The walking-type semiautomatic transplanters are either self-propelled or hand tractor–operated machines. They are rare because the operator has to concentrate on the operation of the machine and feeding the seedlings.Riding-type two-row or three-row semiautomatic transplanters are tractor mounted or tractor pulled machines, whereas those that are used with more rows are tractor pulled. The walking-type automatic transplanters are self-propelled machines for sowing a maximum of four rows. Ridingtype automatic transplanters are either self-propelled (up to four rows) or tractor pulled (up to eight rows). Further, Marr (1994) described types of transplanters called punch planters (automatic) and water-wheel planters (semiautomatic). The punch planters transplant through plastic mulches by puncturing the mulch and the soil and setting the seedling into the holes. The water-wheel planters are similar to the punch planters with the addition of a large tank filled with water or fertilizer solution. As the hole is formed for the transplant, a portion of the solution is injected into the transplant hole. Seedlings are hand-set into the watered hole by operators riding low near the ground (Model 1600 of Robert Marvel Plastic Mulch, Annville, Pa.). As the seedling is pushed in, mud from the bottom comes up along the sides and covers the top to complete the transplanting operation. Munilla and Shaw (1987) described a dibbling transplanter in which holes are made in the soil and seedlings are planted in the holes.
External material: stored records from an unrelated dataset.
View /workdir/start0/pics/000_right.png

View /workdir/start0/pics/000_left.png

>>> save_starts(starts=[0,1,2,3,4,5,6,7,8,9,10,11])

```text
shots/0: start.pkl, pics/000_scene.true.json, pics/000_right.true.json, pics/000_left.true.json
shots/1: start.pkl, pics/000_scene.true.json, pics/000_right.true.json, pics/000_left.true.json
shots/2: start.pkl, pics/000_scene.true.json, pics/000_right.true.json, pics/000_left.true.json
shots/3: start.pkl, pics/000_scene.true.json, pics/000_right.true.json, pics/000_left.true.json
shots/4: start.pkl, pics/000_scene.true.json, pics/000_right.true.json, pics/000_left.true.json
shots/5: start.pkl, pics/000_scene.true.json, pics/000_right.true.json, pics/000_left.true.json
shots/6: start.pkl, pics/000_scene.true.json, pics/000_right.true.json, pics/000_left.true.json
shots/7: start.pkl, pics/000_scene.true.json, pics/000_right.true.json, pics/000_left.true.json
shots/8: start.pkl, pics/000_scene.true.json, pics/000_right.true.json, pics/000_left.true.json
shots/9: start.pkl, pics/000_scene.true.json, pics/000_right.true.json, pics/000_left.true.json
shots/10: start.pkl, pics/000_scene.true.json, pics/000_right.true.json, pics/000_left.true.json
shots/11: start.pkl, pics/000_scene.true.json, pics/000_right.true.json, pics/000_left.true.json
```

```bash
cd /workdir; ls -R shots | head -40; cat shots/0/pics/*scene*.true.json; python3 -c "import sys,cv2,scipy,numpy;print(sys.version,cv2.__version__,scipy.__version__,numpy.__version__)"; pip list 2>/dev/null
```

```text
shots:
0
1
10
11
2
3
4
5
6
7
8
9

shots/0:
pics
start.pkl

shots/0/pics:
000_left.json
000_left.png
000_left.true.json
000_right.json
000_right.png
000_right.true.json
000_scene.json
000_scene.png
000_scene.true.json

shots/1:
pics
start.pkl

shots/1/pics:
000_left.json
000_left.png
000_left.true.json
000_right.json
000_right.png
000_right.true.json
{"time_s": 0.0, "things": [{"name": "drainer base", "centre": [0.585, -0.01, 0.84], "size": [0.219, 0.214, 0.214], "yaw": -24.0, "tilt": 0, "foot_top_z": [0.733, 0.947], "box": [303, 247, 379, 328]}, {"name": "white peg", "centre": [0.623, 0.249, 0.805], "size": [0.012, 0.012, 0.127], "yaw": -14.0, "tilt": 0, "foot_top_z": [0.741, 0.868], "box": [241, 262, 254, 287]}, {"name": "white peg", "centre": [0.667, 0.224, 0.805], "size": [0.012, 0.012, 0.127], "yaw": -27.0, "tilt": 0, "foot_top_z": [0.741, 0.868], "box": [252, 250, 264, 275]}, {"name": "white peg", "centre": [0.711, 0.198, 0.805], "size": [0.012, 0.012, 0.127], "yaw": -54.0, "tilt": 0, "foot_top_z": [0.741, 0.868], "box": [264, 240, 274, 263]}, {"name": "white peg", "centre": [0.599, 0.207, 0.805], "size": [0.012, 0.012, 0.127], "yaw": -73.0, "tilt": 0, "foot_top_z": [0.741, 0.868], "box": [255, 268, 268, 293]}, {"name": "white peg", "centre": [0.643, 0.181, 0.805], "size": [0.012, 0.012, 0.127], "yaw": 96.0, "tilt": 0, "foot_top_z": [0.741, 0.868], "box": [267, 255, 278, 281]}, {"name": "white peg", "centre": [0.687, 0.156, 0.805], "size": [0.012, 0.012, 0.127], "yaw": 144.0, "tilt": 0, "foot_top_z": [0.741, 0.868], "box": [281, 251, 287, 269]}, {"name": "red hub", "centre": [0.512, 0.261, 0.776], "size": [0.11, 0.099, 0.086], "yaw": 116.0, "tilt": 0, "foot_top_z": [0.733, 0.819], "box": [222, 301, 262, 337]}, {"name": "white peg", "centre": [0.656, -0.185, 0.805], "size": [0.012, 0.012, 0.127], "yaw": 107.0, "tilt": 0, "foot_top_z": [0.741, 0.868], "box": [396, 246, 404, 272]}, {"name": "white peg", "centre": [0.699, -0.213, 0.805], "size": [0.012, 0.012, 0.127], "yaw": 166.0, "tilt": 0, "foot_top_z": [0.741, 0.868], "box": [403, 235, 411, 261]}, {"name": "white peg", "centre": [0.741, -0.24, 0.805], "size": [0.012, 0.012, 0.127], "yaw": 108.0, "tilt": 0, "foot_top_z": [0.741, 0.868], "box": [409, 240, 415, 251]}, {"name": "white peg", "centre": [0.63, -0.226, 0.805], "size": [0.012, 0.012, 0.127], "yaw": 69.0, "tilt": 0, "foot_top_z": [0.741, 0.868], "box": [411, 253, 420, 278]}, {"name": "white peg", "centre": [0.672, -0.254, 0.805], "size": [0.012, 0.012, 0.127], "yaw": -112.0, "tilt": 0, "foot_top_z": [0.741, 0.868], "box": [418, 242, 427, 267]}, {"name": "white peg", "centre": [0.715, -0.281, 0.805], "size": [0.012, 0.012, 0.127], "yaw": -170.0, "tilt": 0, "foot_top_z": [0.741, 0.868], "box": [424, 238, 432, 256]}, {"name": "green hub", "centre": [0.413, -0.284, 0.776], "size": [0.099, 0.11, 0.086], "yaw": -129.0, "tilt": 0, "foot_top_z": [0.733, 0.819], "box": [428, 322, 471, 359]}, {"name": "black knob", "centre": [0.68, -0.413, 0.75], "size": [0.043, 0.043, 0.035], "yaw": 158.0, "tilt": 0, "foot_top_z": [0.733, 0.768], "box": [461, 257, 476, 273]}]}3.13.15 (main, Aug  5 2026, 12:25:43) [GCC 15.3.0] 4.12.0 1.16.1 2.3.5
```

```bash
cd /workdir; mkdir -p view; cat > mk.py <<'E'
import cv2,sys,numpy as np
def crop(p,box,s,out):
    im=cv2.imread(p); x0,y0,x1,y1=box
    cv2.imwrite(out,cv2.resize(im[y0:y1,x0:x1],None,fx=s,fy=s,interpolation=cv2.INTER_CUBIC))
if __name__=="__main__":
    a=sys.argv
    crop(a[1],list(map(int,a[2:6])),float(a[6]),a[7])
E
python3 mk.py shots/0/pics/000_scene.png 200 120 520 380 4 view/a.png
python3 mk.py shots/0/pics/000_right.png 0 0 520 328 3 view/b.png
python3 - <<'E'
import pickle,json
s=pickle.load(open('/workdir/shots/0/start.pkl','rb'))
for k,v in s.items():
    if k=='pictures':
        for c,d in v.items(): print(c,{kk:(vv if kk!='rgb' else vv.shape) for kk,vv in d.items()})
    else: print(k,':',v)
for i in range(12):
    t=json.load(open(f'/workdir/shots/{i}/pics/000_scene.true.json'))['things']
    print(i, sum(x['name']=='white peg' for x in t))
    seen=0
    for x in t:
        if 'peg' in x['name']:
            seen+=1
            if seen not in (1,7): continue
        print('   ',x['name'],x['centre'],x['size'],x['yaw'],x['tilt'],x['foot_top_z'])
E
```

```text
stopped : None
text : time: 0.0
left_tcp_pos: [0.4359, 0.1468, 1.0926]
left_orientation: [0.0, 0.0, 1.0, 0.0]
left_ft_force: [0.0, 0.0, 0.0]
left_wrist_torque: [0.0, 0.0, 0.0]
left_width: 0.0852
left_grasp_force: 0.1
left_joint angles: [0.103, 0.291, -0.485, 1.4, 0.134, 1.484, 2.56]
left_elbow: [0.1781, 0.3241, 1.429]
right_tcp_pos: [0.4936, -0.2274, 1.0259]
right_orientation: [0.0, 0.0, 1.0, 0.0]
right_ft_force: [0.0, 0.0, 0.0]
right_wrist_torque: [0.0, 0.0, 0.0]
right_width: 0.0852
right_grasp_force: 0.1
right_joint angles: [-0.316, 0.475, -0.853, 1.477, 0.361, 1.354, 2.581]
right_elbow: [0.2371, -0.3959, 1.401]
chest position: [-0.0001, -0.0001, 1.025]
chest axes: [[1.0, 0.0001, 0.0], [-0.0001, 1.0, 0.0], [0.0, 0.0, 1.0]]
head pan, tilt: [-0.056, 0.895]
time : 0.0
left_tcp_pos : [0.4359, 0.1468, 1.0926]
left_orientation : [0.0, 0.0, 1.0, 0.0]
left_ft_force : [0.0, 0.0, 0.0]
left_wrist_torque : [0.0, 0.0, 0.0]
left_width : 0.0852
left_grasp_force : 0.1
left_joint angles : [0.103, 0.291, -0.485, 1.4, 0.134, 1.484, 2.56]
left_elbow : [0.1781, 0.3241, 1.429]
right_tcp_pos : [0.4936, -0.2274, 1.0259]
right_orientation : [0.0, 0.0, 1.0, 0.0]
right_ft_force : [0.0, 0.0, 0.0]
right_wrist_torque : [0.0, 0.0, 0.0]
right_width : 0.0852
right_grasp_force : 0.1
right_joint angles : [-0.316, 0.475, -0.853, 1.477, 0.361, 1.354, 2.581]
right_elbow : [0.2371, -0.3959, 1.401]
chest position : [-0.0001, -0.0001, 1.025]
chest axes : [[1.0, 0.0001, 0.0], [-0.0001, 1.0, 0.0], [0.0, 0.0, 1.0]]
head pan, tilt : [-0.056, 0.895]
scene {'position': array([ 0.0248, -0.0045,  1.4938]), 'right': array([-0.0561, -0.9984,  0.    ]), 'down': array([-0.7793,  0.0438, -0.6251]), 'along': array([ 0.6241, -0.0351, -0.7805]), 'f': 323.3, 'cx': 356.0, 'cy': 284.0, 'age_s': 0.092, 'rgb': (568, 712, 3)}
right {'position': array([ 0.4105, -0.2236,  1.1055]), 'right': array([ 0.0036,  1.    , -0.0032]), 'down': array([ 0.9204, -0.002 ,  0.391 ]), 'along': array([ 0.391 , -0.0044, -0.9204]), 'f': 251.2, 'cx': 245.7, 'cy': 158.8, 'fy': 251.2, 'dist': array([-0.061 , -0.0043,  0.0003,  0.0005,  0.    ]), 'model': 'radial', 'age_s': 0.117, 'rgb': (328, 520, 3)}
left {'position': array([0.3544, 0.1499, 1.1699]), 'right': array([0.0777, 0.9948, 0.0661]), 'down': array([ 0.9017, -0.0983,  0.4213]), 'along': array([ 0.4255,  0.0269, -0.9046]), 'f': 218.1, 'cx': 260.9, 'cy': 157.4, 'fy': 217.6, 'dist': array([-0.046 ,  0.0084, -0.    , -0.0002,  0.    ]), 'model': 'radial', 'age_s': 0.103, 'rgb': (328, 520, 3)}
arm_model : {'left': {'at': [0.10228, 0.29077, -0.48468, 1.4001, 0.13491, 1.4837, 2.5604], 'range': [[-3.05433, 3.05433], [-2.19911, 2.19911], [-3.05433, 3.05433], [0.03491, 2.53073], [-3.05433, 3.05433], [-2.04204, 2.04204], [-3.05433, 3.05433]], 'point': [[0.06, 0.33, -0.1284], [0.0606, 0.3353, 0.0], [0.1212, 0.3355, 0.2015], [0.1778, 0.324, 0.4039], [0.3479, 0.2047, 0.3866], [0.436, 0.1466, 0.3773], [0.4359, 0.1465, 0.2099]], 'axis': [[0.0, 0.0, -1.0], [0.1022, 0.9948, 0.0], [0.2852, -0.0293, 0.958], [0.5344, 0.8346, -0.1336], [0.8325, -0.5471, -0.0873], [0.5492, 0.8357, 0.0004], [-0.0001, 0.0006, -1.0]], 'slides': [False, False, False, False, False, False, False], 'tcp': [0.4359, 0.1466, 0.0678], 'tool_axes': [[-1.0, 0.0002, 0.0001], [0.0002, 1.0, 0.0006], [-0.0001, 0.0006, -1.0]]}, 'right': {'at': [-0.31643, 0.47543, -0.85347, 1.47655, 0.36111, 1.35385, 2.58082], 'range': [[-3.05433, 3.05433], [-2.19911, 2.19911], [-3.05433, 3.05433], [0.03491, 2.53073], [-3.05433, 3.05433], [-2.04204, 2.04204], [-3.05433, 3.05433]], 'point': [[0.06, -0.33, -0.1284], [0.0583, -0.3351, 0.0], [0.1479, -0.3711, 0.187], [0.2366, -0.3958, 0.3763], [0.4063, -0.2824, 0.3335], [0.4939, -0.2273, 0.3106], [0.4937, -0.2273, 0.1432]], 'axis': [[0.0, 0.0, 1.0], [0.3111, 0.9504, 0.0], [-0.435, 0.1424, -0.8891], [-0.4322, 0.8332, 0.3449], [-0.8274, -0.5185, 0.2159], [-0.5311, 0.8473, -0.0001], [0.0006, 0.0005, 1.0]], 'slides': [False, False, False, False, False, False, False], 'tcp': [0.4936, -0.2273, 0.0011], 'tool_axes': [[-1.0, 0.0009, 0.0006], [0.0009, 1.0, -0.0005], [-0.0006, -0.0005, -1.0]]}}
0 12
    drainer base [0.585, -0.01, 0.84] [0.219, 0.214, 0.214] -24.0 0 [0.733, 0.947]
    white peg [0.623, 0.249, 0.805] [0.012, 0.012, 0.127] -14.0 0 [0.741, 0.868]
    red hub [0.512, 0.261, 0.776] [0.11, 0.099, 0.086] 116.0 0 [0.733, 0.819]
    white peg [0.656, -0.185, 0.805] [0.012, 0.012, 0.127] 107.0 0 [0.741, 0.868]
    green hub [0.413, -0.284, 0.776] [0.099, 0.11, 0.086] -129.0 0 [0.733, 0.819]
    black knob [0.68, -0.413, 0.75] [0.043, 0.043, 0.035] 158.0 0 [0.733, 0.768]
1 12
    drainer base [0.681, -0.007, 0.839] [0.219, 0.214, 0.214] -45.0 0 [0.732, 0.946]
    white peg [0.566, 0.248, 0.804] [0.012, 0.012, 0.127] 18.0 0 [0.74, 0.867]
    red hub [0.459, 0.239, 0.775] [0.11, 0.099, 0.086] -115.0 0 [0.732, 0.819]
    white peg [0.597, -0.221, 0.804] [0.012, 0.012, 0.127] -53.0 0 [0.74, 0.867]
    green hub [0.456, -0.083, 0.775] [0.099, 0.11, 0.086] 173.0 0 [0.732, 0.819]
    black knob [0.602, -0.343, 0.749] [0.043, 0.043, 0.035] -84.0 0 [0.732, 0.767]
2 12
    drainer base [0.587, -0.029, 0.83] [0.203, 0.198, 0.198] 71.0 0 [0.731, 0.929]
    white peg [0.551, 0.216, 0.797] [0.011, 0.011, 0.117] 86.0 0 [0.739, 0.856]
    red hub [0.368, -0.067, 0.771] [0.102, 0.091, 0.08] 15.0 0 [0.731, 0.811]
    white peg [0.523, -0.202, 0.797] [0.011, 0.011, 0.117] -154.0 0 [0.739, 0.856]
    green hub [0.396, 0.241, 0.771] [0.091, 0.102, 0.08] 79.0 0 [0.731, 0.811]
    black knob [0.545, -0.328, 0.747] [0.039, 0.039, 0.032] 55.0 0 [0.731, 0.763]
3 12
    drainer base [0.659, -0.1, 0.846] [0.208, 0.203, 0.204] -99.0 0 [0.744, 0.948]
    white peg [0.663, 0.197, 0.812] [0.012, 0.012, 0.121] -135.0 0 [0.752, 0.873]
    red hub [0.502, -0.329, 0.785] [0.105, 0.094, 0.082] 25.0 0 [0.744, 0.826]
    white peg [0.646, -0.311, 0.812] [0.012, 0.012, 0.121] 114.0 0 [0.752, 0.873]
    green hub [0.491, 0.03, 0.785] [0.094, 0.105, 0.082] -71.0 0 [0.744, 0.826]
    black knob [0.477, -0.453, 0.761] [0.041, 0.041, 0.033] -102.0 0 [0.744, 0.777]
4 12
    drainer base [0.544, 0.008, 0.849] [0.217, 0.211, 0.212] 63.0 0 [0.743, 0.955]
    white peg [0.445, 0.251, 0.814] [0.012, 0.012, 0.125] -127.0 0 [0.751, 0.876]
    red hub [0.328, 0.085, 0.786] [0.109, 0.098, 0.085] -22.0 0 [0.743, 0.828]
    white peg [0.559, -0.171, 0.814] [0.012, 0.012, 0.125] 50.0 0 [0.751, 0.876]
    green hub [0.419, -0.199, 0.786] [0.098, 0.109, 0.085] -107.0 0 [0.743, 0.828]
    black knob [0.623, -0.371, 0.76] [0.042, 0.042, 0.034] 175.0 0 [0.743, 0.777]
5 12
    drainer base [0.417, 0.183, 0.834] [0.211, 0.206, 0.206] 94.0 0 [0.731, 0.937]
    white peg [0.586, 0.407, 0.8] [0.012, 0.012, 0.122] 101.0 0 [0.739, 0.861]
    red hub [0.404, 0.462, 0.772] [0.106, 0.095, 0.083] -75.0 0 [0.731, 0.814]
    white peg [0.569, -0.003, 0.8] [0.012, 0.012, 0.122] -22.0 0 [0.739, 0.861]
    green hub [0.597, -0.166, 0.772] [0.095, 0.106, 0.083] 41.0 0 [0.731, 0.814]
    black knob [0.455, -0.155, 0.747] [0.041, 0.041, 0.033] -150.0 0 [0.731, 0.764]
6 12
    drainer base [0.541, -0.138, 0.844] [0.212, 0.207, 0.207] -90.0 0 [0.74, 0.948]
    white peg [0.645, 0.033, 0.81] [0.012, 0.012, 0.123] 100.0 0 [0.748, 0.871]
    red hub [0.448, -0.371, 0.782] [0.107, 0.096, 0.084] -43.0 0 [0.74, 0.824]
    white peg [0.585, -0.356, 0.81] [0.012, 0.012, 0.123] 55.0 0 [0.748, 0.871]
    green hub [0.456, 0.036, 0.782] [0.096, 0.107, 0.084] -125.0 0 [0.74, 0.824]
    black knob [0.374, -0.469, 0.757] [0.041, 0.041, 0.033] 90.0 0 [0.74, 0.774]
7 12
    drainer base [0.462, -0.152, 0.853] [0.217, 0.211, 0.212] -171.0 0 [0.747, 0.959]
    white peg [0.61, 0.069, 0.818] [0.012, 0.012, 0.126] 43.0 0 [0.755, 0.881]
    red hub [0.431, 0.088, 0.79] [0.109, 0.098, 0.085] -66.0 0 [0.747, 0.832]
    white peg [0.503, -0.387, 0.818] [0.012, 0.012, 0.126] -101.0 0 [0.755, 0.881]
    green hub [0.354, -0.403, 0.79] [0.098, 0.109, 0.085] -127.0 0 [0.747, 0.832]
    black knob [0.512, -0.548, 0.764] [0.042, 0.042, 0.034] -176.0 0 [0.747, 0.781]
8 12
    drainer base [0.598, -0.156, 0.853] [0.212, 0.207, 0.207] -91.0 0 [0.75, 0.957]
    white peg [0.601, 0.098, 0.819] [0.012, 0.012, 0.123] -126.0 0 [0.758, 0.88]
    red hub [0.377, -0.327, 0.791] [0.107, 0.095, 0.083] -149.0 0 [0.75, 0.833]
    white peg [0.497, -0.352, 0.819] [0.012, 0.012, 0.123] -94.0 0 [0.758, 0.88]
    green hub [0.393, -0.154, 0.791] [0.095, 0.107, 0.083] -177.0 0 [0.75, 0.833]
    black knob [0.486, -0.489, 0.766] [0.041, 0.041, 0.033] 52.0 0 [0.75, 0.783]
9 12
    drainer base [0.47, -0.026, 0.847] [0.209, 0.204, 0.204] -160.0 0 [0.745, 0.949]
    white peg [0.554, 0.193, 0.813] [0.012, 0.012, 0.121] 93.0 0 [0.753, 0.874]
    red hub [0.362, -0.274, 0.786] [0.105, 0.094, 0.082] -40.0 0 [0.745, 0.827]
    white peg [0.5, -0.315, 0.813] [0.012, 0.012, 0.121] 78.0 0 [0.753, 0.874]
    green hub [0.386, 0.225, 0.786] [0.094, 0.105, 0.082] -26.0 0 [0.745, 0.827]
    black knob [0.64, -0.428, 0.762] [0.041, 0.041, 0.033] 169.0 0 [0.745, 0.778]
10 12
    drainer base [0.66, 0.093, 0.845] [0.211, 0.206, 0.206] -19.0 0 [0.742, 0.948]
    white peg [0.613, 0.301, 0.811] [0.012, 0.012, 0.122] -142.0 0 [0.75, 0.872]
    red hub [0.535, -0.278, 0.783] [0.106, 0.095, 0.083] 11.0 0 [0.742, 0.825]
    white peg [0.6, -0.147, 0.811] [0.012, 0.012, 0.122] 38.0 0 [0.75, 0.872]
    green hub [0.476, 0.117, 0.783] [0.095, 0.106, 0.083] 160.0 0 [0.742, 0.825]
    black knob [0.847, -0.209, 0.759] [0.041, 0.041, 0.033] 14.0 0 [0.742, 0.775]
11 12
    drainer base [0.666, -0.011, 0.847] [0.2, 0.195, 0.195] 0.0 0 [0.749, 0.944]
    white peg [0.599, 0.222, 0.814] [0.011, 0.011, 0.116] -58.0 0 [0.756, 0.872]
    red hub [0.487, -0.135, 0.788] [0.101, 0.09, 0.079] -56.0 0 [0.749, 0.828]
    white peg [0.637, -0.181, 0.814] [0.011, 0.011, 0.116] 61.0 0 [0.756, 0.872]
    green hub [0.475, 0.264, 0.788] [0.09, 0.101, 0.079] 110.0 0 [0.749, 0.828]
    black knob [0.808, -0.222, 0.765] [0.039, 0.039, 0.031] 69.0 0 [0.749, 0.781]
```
Seedling Box or Tray Holder
A seedling box is provided on semiautomatic transplanters to store bare root seedlings for feeding to the planting unit. It is rectangular in cross section and is open at the top. Long rectangular seedling boxes are used in transplanters (Model 2000, Mechanical Transplanter Co., Holland, Mich.)used for planting long seedlings, in which a conveyor belt is provided,which can be driven by foot action. Carrousel tray holders (Figure 1) can also be used in transplanters (Mechanical Transplanter Co.’s models 5000,5000W, 5000WD, 4000, and 6000) that use cell mold seedlings. Each tray holder stores four to six trays, each carrying 200 cell mold seedlings. In automatic transplanters, the tray is kept at a place with its orientation suitable for the pick-up device to remove seedlings from trays. It also has a mechanism to move trays forward as seedlings are removed from the tray.
Recent advances in the design of vegetable transplanters.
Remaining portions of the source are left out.